この言葉だけでは意味はわかりにくいかもしれない。多くの術者は、解剖とか術式を手術書を読んだりや実際の手術を観たり、助手をつとめて学ぶ。手術書に書かれてあることは、あくまで言葉であり、イラストや写真はあくまで平面的である。また、腹腔鏡下手術で見えるのも平面的なモニター画面である。つまり、平面的なもののみを見て、いかに立体構造を把握できるか?(開腹手術なら立体的に見えるはずと思うかもしれないが、術者が立体的な解釈ができているかどうかは別だ。)
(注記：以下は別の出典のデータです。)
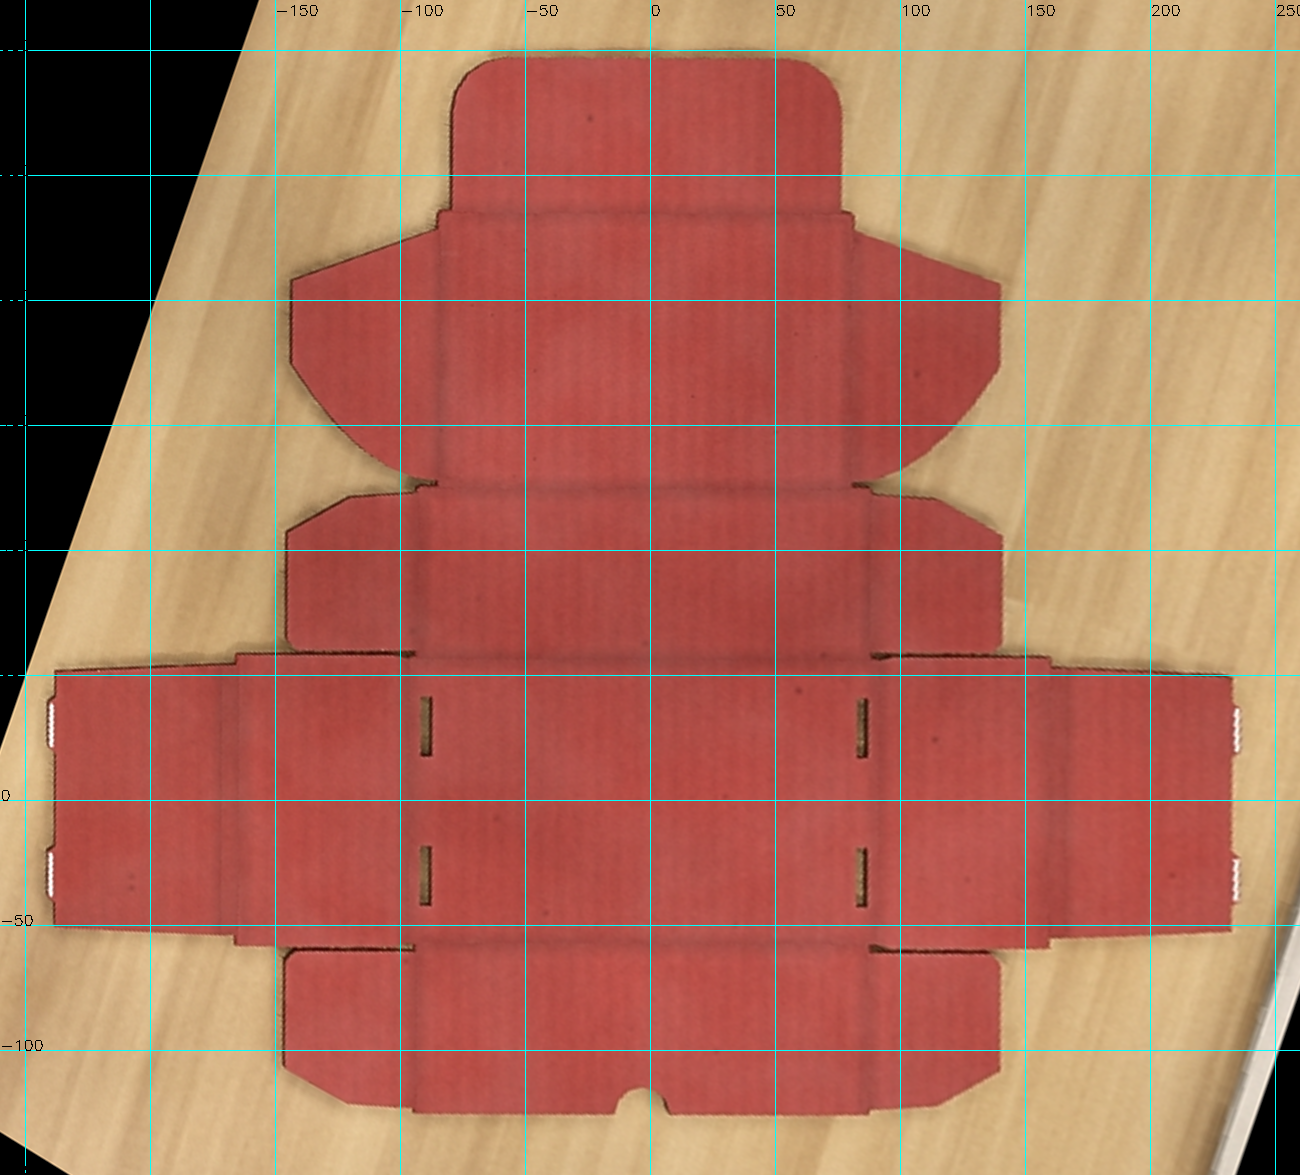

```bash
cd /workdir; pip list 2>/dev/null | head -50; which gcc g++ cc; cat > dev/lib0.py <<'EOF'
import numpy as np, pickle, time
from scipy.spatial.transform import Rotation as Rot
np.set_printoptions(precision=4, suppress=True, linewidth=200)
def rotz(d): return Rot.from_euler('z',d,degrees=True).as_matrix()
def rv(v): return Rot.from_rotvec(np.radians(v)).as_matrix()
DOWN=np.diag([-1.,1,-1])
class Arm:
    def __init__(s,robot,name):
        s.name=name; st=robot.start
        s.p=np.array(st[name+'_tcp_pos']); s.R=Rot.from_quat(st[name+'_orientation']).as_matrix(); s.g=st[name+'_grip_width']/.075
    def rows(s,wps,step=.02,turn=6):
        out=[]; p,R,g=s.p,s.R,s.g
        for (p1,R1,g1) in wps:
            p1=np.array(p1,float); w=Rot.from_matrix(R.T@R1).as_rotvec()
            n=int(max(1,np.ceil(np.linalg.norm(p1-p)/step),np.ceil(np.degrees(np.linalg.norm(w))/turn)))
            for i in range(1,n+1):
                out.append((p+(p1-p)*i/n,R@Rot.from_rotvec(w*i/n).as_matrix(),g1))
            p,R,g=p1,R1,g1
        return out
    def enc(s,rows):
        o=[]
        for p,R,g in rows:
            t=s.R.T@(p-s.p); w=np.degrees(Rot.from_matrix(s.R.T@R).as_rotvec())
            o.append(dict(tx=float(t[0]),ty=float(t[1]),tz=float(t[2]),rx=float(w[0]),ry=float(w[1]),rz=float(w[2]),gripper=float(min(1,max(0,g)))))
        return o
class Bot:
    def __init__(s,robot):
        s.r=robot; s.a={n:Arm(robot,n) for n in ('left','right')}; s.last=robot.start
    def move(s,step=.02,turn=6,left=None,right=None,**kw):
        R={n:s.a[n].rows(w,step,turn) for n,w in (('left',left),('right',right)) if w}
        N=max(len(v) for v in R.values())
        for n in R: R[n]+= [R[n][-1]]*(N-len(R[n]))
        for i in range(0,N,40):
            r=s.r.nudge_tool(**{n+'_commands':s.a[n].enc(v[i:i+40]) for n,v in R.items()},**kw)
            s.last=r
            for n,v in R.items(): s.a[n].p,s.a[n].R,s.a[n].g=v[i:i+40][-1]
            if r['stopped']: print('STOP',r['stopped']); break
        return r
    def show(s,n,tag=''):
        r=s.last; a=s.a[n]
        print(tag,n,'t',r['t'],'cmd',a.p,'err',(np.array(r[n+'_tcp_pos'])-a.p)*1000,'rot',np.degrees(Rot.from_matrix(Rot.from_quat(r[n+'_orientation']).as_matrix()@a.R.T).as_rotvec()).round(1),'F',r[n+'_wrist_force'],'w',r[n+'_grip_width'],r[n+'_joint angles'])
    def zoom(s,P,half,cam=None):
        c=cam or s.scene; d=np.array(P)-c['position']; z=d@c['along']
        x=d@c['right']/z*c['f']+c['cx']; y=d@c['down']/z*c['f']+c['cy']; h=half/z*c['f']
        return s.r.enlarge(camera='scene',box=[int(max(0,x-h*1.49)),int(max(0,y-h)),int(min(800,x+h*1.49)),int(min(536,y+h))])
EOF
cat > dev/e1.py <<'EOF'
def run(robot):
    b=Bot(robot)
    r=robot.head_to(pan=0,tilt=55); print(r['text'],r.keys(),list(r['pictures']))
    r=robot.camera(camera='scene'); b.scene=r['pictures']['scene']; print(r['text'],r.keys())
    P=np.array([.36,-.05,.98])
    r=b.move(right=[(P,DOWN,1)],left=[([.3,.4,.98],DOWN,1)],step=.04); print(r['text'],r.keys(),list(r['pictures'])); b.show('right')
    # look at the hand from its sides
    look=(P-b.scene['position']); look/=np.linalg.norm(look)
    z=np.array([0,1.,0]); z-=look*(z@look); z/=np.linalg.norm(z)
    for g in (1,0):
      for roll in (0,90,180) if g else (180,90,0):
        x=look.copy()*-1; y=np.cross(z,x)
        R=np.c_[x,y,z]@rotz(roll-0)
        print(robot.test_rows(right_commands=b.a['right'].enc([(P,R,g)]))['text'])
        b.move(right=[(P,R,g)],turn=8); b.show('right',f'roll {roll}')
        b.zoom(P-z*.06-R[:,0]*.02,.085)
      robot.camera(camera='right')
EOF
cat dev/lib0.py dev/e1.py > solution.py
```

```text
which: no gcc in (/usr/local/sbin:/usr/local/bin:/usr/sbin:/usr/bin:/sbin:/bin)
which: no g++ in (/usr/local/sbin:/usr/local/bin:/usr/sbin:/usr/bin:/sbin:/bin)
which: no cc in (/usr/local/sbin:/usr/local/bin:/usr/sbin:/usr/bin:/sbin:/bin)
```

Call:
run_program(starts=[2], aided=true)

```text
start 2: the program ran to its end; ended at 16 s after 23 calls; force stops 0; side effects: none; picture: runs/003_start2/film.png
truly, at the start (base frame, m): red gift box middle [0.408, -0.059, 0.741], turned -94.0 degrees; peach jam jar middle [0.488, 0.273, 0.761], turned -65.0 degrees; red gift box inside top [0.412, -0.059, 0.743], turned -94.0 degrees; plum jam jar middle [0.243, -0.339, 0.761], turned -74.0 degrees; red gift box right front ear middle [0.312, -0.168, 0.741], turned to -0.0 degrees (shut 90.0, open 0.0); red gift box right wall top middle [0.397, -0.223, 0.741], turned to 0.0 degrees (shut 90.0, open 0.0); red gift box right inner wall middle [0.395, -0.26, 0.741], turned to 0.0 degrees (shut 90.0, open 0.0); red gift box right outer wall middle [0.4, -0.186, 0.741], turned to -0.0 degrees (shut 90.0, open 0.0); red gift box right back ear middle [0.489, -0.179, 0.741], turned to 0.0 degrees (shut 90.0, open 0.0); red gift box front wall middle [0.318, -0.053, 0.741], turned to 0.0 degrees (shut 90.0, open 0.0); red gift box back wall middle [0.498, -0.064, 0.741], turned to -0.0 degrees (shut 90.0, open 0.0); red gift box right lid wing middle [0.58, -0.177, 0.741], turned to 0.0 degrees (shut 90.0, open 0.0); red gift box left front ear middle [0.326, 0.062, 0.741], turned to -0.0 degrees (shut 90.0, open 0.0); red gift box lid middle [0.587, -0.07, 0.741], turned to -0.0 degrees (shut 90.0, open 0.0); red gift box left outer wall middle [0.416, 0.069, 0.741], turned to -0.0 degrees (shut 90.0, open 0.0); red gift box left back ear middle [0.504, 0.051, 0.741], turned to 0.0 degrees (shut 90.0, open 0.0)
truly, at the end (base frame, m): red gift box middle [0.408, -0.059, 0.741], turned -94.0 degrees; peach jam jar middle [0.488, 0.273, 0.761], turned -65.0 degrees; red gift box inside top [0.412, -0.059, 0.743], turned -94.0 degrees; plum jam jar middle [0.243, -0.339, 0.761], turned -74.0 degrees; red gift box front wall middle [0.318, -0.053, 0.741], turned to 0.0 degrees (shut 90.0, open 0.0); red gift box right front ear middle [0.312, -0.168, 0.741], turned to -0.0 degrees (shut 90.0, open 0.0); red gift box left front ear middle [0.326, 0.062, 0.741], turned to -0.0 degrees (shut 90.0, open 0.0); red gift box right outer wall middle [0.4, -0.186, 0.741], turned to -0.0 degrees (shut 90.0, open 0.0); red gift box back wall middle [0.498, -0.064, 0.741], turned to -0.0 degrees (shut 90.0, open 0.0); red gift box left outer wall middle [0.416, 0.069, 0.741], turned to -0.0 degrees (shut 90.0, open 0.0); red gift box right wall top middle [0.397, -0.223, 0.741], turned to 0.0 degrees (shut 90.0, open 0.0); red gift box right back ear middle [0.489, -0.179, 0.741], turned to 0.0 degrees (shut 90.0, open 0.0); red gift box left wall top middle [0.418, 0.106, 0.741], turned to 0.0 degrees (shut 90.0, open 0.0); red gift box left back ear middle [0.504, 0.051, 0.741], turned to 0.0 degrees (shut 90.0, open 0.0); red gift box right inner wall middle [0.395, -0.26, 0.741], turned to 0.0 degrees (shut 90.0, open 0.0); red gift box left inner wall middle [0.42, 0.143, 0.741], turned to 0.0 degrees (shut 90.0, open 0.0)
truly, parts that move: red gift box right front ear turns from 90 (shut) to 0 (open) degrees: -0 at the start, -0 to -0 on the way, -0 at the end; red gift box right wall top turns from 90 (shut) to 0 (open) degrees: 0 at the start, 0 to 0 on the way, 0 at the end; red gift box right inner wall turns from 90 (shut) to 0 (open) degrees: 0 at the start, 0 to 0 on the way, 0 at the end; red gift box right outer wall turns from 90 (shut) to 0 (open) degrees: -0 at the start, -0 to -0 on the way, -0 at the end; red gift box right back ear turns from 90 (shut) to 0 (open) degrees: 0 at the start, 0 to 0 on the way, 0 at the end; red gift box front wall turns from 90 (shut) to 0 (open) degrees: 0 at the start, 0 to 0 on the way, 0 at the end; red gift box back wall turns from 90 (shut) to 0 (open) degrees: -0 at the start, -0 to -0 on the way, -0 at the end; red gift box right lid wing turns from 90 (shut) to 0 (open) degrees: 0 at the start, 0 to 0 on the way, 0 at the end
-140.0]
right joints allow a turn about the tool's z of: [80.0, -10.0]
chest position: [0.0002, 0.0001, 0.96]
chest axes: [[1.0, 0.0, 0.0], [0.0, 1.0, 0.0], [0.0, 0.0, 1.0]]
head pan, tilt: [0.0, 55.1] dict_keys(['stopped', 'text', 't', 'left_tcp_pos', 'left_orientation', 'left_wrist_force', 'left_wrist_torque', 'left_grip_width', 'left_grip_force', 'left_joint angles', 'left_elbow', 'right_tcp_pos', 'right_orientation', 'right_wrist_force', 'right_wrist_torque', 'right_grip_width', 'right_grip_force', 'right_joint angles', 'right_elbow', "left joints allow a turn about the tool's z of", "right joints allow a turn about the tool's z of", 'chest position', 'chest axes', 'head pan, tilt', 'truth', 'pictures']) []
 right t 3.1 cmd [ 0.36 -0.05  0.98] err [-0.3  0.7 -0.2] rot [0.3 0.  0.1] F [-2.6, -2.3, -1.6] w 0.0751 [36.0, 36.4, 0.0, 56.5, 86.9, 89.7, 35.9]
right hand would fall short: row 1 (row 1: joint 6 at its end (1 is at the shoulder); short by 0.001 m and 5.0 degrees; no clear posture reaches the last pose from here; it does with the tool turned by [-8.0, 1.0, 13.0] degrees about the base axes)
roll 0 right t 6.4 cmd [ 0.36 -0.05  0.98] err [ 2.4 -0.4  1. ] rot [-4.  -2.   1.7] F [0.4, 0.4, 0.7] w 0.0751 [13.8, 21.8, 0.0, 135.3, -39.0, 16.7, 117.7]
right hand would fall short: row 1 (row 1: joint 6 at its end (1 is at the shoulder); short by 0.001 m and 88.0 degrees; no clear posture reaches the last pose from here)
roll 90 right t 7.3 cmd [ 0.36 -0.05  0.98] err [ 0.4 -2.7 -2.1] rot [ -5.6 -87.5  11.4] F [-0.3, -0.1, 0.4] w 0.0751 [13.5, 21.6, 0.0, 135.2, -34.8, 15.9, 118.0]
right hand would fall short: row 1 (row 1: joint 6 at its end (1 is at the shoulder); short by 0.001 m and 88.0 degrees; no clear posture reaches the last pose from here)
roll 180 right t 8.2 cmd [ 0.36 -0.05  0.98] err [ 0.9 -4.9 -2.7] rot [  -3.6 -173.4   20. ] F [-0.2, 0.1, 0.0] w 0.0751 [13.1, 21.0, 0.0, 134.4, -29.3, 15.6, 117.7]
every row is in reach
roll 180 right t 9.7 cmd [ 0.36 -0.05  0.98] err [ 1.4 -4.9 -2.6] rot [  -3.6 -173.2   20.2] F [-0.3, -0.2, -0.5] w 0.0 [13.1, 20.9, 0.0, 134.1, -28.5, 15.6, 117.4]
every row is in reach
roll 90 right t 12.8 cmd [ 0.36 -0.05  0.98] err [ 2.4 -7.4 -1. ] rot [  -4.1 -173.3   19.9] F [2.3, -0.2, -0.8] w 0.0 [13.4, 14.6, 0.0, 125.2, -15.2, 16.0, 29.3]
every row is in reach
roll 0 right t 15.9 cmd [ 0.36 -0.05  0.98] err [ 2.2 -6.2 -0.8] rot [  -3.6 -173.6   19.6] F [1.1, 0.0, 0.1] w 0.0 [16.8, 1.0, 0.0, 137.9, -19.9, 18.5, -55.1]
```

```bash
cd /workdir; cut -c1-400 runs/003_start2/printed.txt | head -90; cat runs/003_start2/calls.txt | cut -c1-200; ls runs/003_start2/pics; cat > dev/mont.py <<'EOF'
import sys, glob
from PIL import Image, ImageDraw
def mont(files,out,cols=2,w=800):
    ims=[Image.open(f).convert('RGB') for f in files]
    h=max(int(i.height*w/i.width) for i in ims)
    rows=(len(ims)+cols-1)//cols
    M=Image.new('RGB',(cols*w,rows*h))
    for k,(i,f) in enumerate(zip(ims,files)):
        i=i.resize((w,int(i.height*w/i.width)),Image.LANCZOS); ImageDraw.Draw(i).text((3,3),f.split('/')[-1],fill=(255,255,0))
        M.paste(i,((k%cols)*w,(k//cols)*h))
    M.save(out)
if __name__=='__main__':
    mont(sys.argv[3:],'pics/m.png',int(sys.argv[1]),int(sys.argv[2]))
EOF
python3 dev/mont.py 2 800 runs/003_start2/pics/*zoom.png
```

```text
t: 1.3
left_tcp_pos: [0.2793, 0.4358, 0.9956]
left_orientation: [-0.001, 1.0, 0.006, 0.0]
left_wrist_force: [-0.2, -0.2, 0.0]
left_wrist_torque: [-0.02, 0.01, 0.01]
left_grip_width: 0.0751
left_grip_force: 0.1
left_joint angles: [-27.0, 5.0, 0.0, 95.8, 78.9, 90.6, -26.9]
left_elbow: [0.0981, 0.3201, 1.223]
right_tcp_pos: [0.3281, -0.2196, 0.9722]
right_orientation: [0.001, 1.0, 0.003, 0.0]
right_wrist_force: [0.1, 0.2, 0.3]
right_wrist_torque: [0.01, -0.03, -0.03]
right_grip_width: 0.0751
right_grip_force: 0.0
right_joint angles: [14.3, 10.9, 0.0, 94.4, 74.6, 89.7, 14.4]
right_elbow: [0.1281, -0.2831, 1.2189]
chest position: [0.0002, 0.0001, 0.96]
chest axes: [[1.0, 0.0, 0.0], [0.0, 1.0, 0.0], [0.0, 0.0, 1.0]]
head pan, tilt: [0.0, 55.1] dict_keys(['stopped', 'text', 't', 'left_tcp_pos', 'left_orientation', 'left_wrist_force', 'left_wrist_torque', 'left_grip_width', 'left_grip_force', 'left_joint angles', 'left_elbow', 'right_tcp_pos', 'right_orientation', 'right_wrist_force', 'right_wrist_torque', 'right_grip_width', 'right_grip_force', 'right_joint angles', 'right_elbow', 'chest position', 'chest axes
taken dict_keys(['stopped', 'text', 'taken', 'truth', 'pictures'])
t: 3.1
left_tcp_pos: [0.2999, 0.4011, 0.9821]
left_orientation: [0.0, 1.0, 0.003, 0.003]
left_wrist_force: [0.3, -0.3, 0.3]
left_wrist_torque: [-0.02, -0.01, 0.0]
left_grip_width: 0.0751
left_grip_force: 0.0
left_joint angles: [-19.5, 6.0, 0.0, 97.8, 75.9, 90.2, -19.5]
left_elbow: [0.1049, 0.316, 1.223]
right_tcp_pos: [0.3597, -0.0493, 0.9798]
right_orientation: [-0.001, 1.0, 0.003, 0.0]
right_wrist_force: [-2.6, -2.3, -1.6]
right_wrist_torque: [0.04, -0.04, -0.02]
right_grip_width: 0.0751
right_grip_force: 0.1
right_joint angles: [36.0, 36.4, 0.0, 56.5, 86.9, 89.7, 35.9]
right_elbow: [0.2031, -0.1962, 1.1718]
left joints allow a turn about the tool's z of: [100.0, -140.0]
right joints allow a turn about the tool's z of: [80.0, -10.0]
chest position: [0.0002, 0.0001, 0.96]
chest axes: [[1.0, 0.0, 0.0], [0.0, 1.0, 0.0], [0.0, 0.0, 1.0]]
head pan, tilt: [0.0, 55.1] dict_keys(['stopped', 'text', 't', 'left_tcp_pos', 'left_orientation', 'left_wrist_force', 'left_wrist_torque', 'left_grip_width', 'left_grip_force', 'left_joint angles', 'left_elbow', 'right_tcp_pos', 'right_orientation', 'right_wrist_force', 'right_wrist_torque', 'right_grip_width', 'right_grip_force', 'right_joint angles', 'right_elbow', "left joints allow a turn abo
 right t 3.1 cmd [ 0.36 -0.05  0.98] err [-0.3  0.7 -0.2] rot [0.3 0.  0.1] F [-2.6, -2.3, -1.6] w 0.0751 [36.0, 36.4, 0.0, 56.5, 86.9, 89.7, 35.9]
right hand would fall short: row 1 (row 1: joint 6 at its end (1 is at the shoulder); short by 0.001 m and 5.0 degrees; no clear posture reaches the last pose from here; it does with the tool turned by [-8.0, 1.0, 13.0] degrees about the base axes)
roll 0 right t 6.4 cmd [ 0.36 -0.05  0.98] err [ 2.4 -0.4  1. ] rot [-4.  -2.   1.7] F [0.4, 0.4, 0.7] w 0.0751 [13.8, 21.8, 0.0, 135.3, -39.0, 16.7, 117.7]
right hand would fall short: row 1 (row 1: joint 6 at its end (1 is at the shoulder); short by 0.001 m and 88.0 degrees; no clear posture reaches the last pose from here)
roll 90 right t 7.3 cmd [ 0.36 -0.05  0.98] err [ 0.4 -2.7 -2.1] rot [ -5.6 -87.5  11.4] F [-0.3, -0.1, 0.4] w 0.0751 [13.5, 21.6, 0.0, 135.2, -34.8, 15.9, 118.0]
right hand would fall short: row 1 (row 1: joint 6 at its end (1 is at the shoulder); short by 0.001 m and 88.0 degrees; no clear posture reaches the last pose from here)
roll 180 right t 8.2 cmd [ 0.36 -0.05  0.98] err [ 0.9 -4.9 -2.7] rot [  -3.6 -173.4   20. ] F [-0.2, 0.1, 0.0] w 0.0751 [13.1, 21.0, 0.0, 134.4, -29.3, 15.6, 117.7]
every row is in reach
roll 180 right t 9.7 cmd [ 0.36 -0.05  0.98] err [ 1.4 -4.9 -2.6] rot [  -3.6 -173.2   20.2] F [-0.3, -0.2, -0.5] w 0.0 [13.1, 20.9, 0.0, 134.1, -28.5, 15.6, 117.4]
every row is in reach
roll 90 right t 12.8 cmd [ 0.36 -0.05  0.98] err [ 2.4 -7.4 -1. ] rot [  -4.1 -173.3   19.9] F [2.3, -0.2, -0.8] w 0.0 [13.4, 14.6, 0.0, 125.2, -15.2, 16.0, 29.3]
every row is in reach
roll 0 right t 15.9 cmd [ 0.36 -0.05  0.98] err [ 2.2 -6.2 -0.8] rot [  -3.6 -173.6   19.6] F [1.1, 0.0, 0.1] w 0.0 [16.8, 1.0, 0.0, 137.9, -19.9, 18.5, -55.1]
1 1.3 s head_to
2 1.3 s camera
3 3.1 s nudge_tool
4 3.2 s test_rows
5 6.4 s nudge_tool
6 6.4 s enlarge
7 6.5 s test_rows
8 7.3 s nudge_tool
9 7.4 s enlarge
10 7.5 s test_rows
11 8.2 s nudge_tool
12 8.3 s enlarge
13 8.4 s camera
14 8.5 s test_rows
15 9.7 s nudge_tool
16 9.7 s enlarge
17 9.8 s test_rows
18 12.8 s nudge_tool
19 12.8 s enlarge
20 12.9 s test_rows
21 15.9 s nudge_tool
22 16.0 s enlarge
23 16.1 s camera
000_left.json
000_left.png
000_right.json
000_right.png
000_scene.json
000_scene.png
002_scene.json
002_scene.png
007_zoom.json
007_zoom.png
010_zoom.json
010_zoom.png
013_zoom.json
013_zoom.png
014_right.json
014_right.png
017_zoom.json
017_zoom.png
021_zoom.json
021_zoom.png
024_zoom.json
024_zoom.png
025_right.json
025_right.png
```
そして、さらに立体的構造を把握できるように、臓器を触れるかどうか?(つまり、触知、展開、切開、剥離、縫合結紮の過程において、いかに立体構造のイメージをふくらませていけるかどうか?)

観て味わい、触って味わい、手を加えながら味わえるか?つまり、身体と脳のすべてを駆使してイメージを掴むこと。
どこまで精細に正確にイマジネーションできるかが、手術のすべてではないかと思う。

それができなければ、イマジネーションは、ただの妄想でしかない。

(吉川晃司に「本物の外科医ってどうやって見分けるんですか」と聞かれて)『本物の外科医は背中で語る。それができなければ一流の外科医とは言えない。』p198

よくわからんなぁ。ということは、私の背中はまだ語ってないのだろう。